Since 2012, The ALS Association Greater New York Chapter has been sponsoring a special “Children and Teens Day” event for children who are living with or love a PALS, and for children who are already bereaved. Our first Kids Day, as we lovingly call it, was at a restaurant in the city that was truly out of this world – Mars 2112! There, kids ages 8 to 18 had fun in the restaurant’s arcade, ate a spectacular meal – and decorated “memory boxes” using their own memorabilia or craft materials provided by the Chapter. This was the first of many art-therapy oriented Kids Days.
Now divided into two age groups (6 to 11 and 12 to 18), groups have brought family photos to the Chapter office to make beautiful scrapbooks or snow globes, painted a tea set at a pottery studio, and drawn a mandala (signifying the circle of life). Most recently, the group made Valentine’s Cards and decorated frames for their loved ones, as pictured above. Art is therapeutic, and always something kids enjoy.
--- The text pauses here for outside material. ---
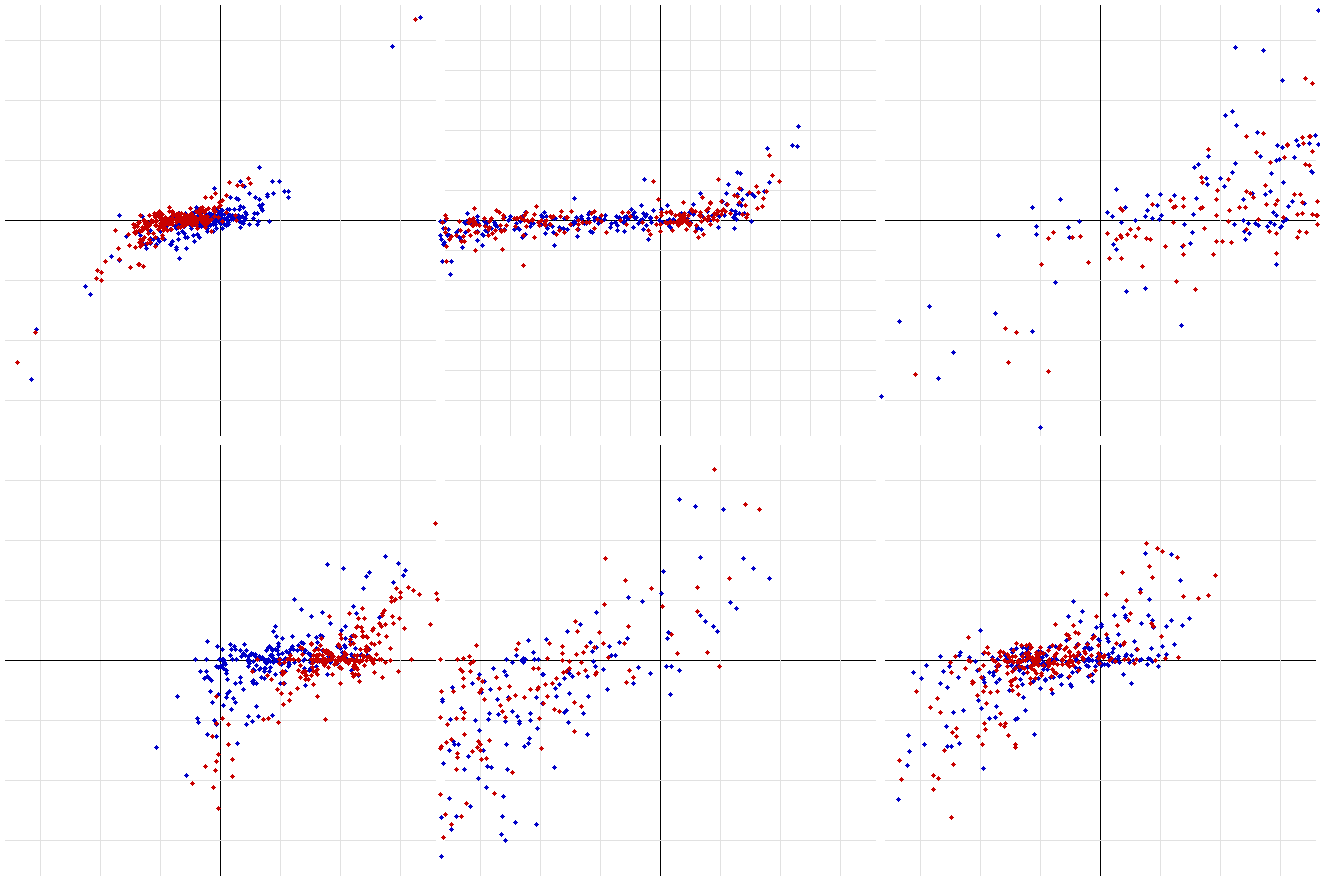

We have found that working with art can help children get more in touch with their thoughts and feelings about their lives with ALS, even if they don’t want to talk openly with other kids or staff members who are always present. However, sometimes they do, and we offer them a safe space to talk with each other. At our most recent event, a nine-year-old girl told us she comes to our groups to have some fun and asked if we invited kids because their parents are sick. At another, a boy slightly older quietly told a staff member that his dad had ALS. In these quiet ways, children can express themselves, feeling understood by other kids going through a similar experience. Their privacy is respected: parents can join for our traditional pizza lunch and ice cream sundae bar, and stay to chat with one another privately, while the kids do their artwork.